Not after they have been acquired by analytics company Branch

Also bought Nova Launcher Prime, but they were apparently acquired in the last year so now Nova is spyware? Anyway, I switched over to Kvaesitso and couldn't be happier.

nova prime + netguard to keep it off the internet has kept me using it. "search focused" launchers are not how I use my phone and nothing else has all the features nova does without being able to just dump the stupid home screen search bar.

Nova was amazing but they've been bought out. I tried Niagra Launcher and after being frustrated with a new UI, I absolutely love it.

Interesting, i'll have a look on it

Edit: gave it a try, but you have to remember the exact name of every app, and i dont care enough to remember if the name is 'store' or 'market' or 'app store' for example

Fair enough! Everyone has a different flavor palette. It also takes a week to get used to. After that one week, I never went back.

Yeah, I'm with you on that. I tend to install a ton of interesting apps when I see them, and categorize them into groups (many apps fit multiple groups) so when I'm looking to do something in particular the apps that might fill the need are together to try it with. If those search launchers allowed for adding multiple tags to each app for categorizing and searching, then they'd probably work well enough for me to try.

Game: crying suns It's a full ftl type game that's on steam as well. Big story. Took me a while to get through it

PhotoPills

Invaluable as a photographer. I think it's closed source though which is a shame.

CamScanner (intuitive and powerful scanner app that processes images exceptionally well and interfaces cleanly with all sorts of other apps) and Hiper Calc Pro (scientific calculator that shows you your input and looks like a classic calculator interface)

There's an open source pdf scanner that works exceptionally well

https://github.com/Akylas/OSS-DocumentScanner

That's great! It's not super helpful for me, though, since I teach students that often aren't good at troubleshooting technology issues on their own so I need an app that's pretty universal and user-friendly. Plus, the question specifically asked about stuff in the Android play store...

I was going to mention camscanner, but it’s been years since I was in the android phone, so I wasn’t sure if it’s even still around.

Minimalist phone Launcher that helps to use addictive apps less. And overall a boring home that demotivates you to use your phone.

Tasks.org is a wonderful open-source todo/task app, that has a low-cost monthly subscription to use it's syncing ability. It's worth it to support FOSS wherever we can.

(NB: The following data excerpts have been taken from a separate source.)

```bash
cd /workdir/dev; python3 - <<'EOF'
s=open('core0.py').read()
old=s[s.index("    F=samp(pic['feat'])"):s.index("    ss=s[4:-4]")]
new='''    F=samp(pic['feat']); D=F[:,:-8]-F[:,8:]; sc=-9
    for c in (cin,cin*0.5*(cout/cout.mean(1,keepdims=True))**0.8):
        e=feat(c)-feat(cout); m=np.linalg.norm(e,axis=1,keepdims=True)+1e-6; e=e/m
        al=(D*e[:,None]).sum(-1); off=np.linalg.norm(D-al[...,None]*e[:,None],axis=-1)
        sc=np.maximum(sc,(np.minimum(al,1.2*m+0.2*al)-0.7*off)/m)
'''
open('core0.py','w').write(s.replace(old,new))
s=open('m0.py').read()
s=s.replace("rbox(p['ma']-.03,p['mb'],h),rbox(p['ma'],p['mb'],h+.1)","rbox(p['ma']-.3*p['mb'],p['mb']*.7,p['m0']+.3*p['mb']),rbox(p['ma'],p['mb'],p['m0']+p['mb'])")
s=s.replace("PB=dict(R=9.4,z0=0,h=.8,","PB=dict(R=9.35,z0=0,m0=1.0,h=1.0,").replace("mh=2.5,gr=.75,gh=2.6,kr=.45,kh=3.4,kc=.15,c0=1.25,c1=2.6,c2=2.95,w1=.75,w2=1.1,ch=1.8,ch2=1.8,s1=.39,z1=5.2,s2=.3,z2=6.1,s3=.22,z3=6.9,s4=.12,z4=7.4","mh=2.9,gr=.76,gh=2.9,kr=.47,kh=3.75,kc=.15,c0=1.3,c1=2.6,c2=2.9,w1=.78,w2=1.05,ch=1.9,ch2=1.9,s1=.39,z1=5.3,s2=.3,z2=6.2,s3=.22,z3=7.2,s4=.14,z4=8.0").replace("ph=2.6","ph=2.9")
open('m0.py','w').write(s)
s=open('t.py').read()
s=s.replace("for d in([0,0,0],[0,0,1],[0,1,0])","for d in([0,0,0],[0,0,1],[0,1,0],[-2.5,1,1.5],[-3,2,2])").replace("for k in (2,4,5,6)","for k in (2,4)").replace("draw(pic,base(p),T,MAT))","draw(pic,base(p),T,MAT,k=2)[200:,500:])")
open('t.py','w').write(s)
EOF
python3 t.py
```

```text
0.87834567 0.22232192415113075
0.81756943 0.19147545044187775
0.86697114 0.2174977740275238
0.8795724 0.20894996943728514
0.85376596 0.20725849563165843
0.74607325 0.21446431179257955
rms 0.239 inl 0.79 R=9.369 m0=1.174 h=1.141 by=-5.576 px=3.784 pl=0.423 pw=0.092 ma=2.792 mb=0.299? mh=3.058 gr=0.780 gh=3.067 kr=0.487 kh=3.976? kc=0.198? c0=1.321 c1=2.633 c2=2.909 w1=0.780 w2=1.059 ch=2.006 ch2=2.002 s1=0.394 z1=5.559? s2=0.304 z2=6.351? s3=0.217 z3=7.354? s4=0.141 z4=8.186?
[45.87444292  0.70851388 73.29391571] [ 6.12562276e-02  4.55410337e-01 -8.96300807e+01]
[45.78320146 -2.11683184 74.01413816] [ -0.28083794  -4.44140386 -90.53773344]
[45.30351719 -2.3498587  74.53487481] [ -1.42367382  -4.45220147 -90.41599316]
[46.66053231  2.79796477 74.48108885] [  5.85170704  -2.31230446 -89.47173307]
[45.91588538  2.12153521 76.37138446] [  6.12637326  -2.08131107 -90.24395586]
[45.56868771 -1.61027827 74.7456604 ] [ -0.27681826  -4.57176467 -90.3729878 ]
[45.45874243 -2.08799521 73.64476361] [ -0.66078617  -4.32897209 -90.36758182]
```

Subscriptions, no matter how low, are the antithesis of a buy once app.

Why are you even commenting with this

Because it's supporting FOSS, and it's one of the few foss apps on the play store iirc that let you pay for it.

Then make your own post. Just because its worth supporting, doesnt mean its appropriate for this.

Have some bloody respect please

Worth noting that it also has a bunch of free alternatives for sync, some self-hostable, and you were talking about the paid service hosted by the Tasks.org devs.